Tree debris litters the ground alongside a levee in Natomas, California after the Army Corps ordered levees across the country to be stripped of plant life. Photo courtesy of Ron Stork.

Consider the humble tree. Not only are trees beautiful, but they also provide the air we breathe and create habitat for wildlife.

But that’s not all. Here, in California, trees alongside rivers and streams are essential to threatened and endangered animals such as Chinook salmon, Swainson’s hawks and even the easy to overlook valley elderberry longhorn beetle.

That’s because tree roots prevent soil from crumbling and muddying the waters. Their shade also helps to keep rivers fresh and cool.
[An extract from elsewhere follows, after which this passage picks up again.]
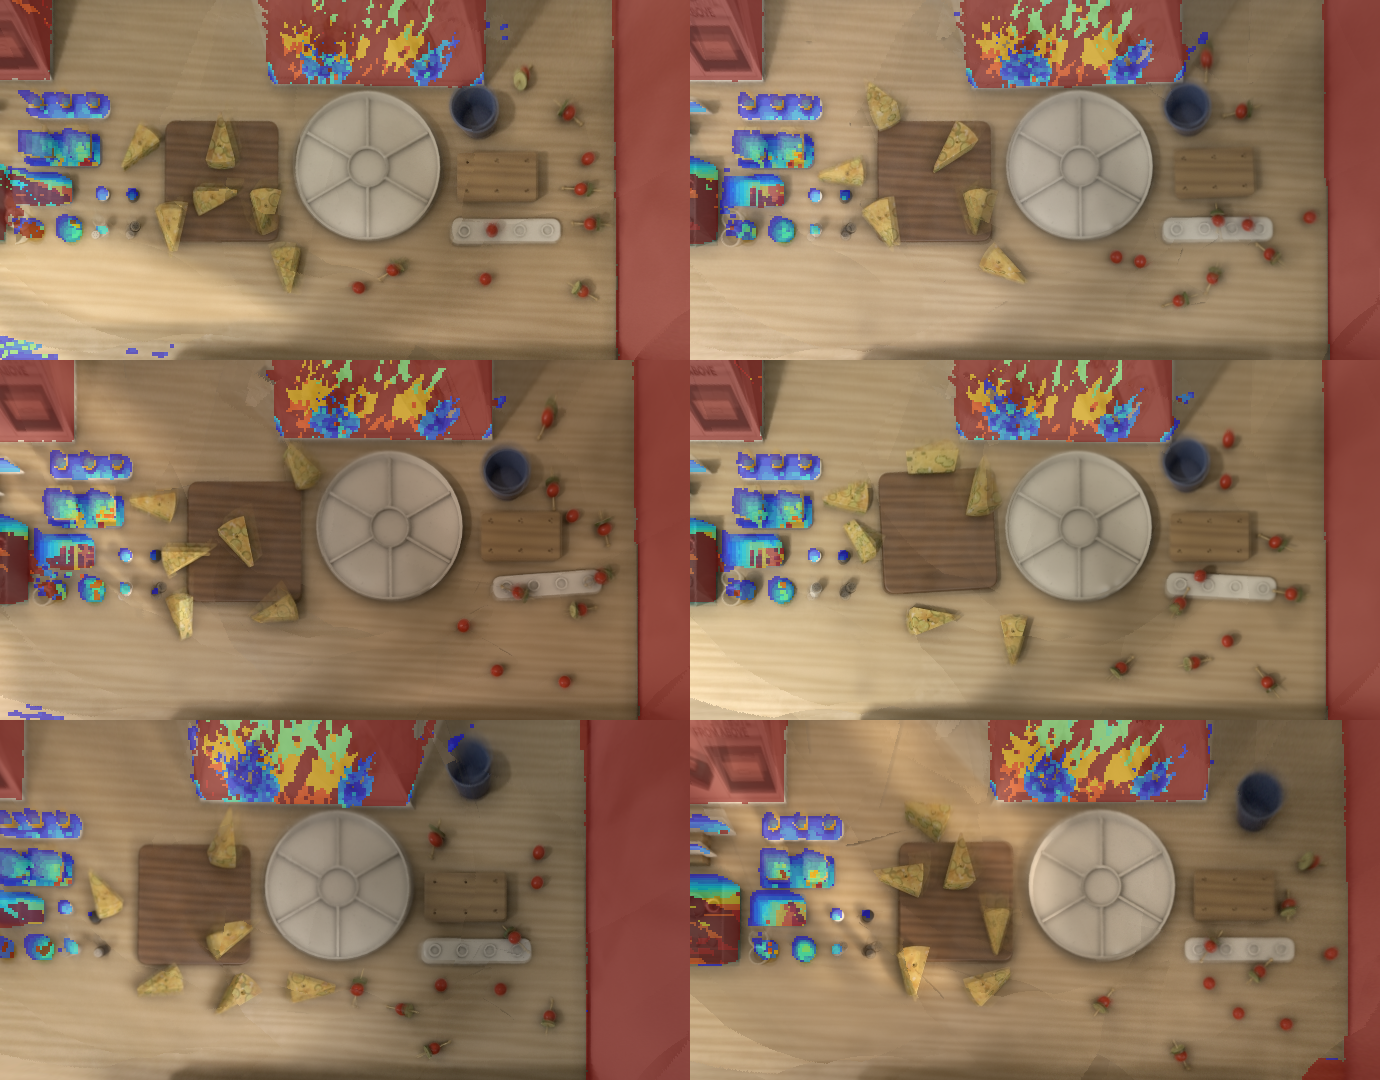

Sadly, some 95 percent of riverside forests in the Golden State were cut down long ago to make way for our homes, offices, shopping centers, farms and other developments. The vestiges of these once great woods now exist as stands of trees on and near river levees, providing some of last riparian (river-related) habitats in the state. But soon even these holdouts could face the axe.

Riverside habitat under threat

The levee clear-cut policy could impact Swainson's hawks.

The Army Corps of Engineers has declared war on all plant life (except for some grasses) living alongside levees across the entire country. The new policy requires levee owners to clear cut tens of thousands of miles of levees in California alone–turning rivers into little more than barren channels.

The orders came in reaction to tragic levee failures in 2005 that claimed thousands of lives in New Orleans in the wake of Hurricane Katrina. The Army Corps says that the decision is an effort to improve public safety.

But there’s a big problem: Levee vegetation was not the cause of the flooding in New Orleans. And there’s almost no scientific evidence that trees jeopardize levee safety. In fact, many levees in California were actually designed to work in partnership with trees and other plants, whose root systems help to stabilize soils along the riverbanks, according to the Army Corps’ own scientific reviews.

Levee clear cut policy jeopardizes public safety

What’s worse, in a letter to the Army Corps, the California Department of Water Resources (which maintains California’s levees) and the California Department of Fish and Game write that the new policy would divert funding away from levees in need of crucial repairs, causing a real public safety concern.

Chinook salmon also depend on riverside trees for healthy habitat.

Despite the pleas for reason, the Army Corps has continued to march forward. In California, the trees have started to fall. That’s why Defenders and our conservation partners have jumped in front of the axe and asked a federal court to stop the Army Corps assault on California’s levees.

Levee safety can be achieved without clear cutting some of the surviving riverside forests in the Central Valley and destroying habitat for struggling species like salmon, steelhead trout and willow flycatchers. But it’s now up to the court to make sure the levee trees that don’t jeopardize our safety stay standing tall.